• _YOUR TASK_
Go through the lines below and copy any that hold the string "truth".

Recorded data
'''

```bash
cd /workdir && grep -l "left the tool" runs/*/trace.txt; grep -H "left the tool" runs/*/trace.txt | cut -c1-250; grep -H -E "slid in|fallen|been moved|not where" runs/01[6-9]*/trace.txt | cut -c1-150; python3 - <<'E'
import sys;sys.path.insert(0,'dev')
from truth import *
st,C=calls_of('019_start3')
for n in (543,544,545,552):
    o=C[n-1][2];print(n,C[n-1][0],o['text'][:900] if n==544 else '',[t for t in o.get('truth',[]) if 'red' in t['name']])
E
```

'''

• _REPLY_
from truth import *
    o=C[n-1][2];print(n,C[n-1][0],o['text'][:900] if n==544 else '',[t for t in o.get('truth',[]) if 'red' in t['name']])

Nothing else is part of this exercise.